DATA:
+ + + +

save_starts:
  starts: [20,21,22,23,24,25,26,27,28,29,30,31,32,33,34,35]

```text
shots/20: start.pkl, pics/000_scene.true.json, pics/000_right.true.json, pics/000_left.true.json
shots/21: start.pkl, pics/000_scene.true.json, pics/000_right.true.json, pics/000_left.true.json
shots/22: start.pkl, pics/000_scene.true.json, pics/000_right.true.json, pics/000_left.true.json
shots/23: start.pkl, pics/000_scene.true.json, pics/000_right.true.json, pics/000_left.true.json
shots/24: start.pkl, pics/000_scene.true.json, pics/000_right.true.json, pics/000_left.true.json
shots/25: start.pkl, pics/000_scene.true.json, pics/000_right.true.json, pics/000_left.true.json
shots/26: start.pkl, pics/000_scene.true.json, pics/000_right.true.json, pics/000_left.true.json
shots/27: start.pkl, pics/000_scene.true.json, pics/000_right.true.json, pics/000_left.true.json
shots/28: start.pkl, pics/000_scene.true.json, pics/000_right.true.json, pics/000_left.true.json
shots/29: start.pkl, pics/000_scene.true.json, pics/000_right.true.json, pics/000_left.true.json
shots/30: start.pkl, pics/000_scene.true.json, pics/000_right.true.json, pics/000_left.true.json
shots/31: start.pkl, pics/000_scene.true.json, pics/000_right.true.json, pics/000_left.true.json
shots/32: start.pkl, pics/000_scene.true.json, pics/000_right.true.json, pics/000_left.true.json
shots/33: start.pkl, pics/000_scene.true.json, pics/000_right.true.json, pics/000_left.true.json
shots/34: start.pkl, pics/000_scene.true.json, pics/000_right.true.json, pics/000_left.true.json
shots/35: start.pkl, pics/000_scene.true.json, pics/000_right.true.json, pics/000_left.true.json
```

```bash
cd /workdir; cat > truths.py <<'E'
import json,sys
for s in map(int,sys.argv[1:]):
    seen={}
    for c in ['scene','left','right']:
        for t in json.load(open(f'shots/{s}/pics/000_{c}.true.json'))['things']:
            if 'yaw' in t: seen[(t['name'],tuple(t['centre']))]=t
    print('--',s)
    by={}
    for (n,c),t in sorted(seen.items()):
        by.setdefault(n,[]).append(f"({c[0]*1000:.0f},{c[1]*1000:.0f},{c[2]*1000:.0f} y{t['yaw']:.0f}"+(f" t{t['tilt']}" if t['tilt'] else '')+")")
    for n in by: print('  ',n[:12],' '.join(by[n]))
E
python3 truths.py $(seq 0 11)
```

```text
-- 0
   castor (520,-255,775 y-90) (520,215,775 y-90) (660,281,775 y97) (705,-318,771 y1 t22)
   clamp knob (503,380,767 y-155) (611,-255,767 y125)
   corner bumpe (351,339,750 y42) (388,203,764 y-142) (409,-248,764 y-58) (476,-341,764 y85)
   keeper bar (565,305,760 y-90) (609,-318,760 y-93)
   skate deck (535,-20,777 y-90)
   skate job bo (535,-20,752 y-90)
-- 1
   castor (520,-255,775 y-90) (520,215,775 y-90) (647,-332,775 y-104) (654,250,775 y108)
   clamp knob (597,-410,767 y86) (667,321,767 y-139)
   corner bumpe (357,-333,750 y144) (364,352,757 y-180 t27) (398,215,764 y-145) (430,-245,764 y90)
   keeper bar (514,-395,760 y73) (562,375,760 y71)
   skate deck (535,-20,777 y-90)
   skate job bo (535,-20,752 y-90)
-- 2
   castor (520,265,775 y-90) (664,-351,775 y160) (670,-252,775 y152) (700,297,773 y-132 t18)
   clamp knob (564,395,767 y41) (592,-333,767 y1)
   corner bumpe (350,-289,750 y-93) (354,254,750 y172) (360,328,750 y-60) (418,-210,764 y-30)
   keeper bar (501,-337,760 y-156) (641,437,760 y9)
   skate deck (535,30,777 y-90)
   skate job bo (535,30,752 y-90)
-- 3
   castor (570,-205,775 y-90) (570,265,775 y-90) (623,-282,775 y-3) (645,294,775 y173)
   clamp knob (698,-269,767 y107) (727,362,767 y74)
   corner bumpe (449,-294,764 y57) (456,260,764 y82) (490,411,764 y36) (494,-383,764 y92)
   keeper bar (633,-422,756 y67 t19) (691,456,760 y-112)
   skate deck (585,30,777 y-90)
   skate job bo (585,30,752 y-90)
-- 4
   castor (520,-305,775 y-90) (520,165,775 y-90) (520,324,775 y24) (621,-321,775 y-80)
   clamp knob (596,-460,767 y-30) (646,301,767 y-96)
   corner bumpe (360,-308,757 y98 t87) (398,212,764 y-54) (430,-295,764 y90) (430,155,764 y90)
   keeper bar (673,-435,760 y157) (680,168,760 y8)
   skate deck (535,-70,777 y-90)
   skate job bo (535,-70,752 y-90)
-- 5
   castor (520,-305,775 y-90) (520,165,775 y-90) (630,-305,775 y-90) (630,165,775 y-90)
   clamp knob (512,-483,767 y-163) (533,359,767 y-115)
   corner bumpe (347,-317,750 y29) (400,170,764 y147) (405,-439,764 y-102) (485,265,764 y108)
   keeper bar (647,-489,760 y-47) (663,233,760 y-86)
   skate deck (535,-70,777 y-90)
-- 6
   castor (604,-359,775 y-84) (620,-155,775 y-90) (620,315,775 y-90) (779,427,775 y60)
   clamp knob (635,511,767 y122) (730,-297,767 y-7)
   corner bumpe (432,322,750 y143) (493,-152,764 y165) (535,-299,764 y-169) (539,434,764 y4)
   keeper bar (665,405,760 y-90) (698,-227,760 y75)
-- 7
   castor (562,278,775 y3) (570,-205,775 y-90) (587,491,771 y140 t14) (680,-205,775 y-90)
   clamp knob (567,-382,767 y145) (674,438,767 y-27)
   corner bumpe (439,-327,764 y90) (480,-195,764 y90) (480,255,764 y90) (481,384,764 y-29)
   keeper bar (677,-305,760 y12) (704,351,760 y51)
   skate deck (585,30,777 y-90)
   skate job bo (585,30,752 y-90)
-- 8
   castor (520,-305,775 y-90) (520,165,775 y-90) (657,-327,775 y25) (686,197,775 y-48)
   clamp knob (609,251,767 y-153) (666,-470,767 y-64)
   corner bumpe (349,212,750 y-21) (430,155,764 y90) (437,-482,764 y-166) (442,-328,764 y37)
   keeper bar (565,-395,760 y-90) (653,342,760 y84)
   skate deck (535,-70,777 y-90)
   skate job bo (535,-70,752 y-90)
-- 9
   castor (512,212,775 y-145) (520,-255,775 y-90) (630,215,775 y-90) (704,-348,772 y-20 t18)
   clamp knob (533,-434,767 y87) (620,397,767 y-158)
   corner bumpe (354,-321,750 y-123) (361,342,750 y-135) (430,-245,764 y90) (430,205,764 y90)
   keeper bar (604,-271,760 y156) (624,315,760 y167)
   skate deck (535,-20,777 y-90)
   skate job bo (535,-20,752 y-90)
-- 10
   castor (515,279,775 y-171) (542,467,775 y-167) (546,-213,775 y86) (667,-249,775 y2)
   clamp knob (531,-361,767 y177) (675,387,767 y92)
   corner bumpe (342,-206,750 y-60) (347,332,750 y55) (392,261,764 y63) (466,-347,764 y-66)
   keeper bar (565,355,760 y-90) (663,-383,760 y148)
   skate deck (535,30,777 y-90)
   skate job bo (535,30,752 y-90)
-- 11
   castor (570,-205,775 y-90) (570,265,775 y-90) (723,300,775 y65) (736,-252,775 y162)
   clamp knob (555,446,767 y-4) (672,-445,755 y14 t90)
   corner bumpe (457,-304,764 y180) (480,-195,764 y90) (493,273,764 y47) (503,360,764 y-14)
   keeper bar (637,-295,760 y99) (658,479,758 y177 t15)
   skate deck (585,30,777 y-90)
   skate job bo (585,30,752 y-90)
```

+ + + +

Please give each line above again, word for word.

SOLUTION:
save_starts:
  starts: [20,21,22,23,24,25,26,27,28,29,30,31,32,33,34,35]

```text
shots/20: start.pkl, pics/000_scene.true.json, pics/000_right.true.json, pics/000_left.true.json
shots/21: start.pkl, pics/000_scene.true.json, pics/000_right.true.json, pics/000_left.true.json
shots/22: start.pkl, pics/000_scene.true.json, pics/000_right.true.json, pics/000_left.true.json
shots/23: start.pkl, pics/000_scene.true.json, pics/000_right.true.json, pics/000_left.true.json
shots/24: start.pkl, pics/000_scene.true.json, pics/000_right.true.json, pics/000_left.true.json
shots/25: start.pkl, pics/000_scene.true.json, pics/000_right.true.json, pics/000_left.true.json
shots/26: start.pkl, pics/000_scene.true.json, pics/000_right.true.json, pics/000_left.true.json
shots/27: start.pkl, pics/000_scene.true.json, pics/000_right.true.json, pics/000_left.true.json
shots/28: start.pkl, pics/000_scene.true.json, pics/000_right.true.json, pics/000_left.true.json
shots/29: start.pkl, pics/000_scene.true.json, pics/000_right.true.json, pics/000_left.true.json
shots/30: start.pkl, pics/000_scene.true.json, pics/000_right.true.json, pics/000_left.true.json
shots/31: start.pkl, pics/000_scene.true.json, pics/000_right.true.json, pics/000_left.true.json
shots/32: start.pkl, pics/000_scene.true.json, pics/000_right.true.json, pics/000_left.true.json
shots/33: start.pkl, pics/000_scene.true.json, pics/000_right.true.json, pics/000_left.true.json
shots/34: start.pkl, pics/000_scene.true.json, pics/000_right.true.json, pics/000_left.true.json
shots/35: start.pkl, pics/000_scene.true.json, pics/000_right.true.json, pics/000_left.true.json
```

```bash
cd /workdir; cat > truths.py <<'E'
import json,sys
for s in map(int,sys.argv[1:]):
    seen={}
    for c in ['scene','left','right']:
        for t in json.load(open(f'shots/{s}/pics/000_{c}.true.json'))['things']:
            if 'yaw' in t: seen[(t['name'],tuple(t['centre']))]=t
    print('--',s)
    by={}
    for (n,c),t in sorted(seen.items()):
        by.setdefault(n,[]).append(f"({c[0]*1000:.0f},{c[1]*1000:.0f},{c[2]*1000:.0f} y{t['yaw']:.0f}"+(f" t{t['tilt']}" if t['tilt'] else '')+")")
    for n in by: print('  ',n[:12],' '.join(by[n]))
E
python3 truths.py $(seq 0 11)
```

```text
-- 0
   castor (520,-255,775 y-90) (520,215,775 y-90) (660,281,775 y97) (705,-318,771 y1 t22)
   clamp knob (503,380,767 y-155) (611,-255,767 y125)
   corner bumpe (351,339,750 y42) (388,203,764 y-142) (409,-248,764 y-58) (476,-341,764 y85)
   keeper bar (565,305,760 y-90) (609,-318,760 y-93)
   skate deck (535,-20,777 y-90)
   skate job bo (535,-20,752 y-90)
-- 1
   castor (520,-255,775 y-90) (520,215,775 y-90) (647,-332,775 y-104) (654,250,775 y108)
   clamp knob (597,-410,767 y86) (667,321,767 y-139)
   corner bumpe (357,-333,750 y144) (364,352,757 y-180 t27) (398,215,764 y-145) (430,-245,764 y90)
   keeper bar (514,-395,760 y73) (562,375,760 y71)
   skate deck (535,-20,777 y-90)
   skate job bo (535,-20,752 y-90)
-- 2
   castor (520,265,775 y-90) (664,-351,775 y160) (670,-252,775 y152) (700,297,773 y-132 t18)
   clamp knob (564,395,767 y41) (592,-333,767 y1)
   corner bumpe (350,-289,750 y-93) (354,254,750 y172) (360,328,750 y-60) (418,-210,764 y-30)
   keeper bar (501,-337,760 y-156) (641,437,760 y9)
   skate deck (535,30,777 y-90)
   skate job bo (535,30,752 y-90)
-- 3
   castor (570,-205,775 y-90) (570,265,775 y-90) (623,-282,775 y-3) (645,294,775 y173)
   clamp knob (698,-269,767 y107) (727,362,767 y74)
   corner bumpe (449,-294,764 y57) (456,260,764 y82) (490,411,764 y36) (494,-383,764 y92)
   keeper bar (633,-422,756 y67 t19) (691,456,760 y-112)
   skate deck (585,30,777 y-90)
   skate job bo (585,30,752 y-90)
-- 4
   castor (520,-305,775 y-90) (520,165,775 y-90) (520,324,775 y24) (621,-321,775 y-80)
   clamp knob (596,-460,767 y-30) (646,301,767 y-96)
   corner bumpe (360,-308,757 y98 t87) (398,212,764 y-54) (430,-295,764 y90) (430,155,764 y90)
   keeper bar (673,-435,760 y157) (680,168,760 y8)
   skate deck (535,-70,777 y-90)
   skate job bo (535,-70,752 y-90)
-- 5
   castor (520,-305,775 y-90) (520,165,775 y-90) (630,-305,775 y-90) (630,165,775 y-90)
   clamp knob (512,-483,767 y-163) (533,359,767 y-115)
   corner bumpe (347,-317,750 y29) (400,170,764 y147) (405,-439,764 y-102) (485,265,764 y108)
   keeper bar (647,-489,760 y-47) (663,233,760 y-86)
   skate deck (535,-70,777 y-90)
-- 6
   castor (604,-359,775 y-84) (620,-155,775 y-90) (620,315,775 y-90) (779,427,775 y60)
   clamp knob (635,511,767 y122) (730,-297,767 y-7)
   corner bumpe (432,322,750 y143) (493,-152,764 y165) (535,-299,764 y-169) (539,434,764 y4)
   keeper bar (665,405,760 y-90) (698,-227,760 y75)
-- 7
   castor (562,278,775 y3) (570,-205,775 y-90) (587,491,771 y140 t14) (680,-205,775 y-90)
   clamp knob (567,-382,767 y145) (674,438,767 y-27)
   corner bumpe (439,-327,764 y90) (480,-195,764 y90) (480,255,764 y90) (481,384,764 y-29)
   keeper bar (677,-305,760 y12) (704,351,760 y51)
   skate deck (585,30,777 y-90)
   skate job bo (585,30,752 y-90)
-- 8
   castor (520,-305,775 y-90) (520,165,775 y-90) (657,-327,775 y25) (686,197,775 y-48)
   clamp knob (609,251,767 y-153) (666,-470,767 y-64)
   corner bumpe (349,212,750 y-21) (430,155,764 y90) (437,-482,764 y-166) (442,-328,764 y37)
   keeper bar (565,-395,760 y-90) (653,342,760 y84)
   skate deck (535,-70,777 y-90)
   skate job bo (535,-70,752 y-90)
-- 9
   castor (512,212,775 y-145) (520,-255,775 y-90) (630,215,775 y-90) (704,-348,772 y-20 t18)
   clamp knob (533,-434,767 y87) (620,397,767 y-158)
   corner bumpe (354,-321,750 y-123) (361,342,750 y-135) (430,-245,764 y90) (430,205,764 y90)
   keeper bar (604,-271,760 y156) (624,315,760 y167)
   skate deck (535,-20,777 y-90)
   skate job bo (535,-20,752 y-90)
-- 10
   castor (515,279,775 y-171) (542,467,775 y-167) (546,-213,775 y86) (667,-249,775 y2)
   clamp knob (531,-361,767 y177) (675,387,767 y92)
   corner bumpe (342,-206,750 y-60) (347,332,750 y55) (392,261,764 y63) (466,-347,764 y-66)
   keeper bar (565,355,760 y-90) (663,-383,760 y148)
   skate deck (535,30,777 y-90)
   skate job bo (535,30,752 y-90)
-- 11
   castor (570,-205,775 y-90) (570,265,775 y-90) (723,300,775 y65) (736,-252,775 y162)
   clamp knob (555,446,767 y-4) (672,-445,755 y14 t90)
   corner bumpe (457,-304,764 y180) (480,-195,764 y90) (493,273,764 y47) (503,360,764 y-14)
   keeper bar (637,-295,760 y99) (658,479,758 y177 t15)
   skate deck (585,30,777 y-90)
   skate job bo (585,30,752 y-90)
```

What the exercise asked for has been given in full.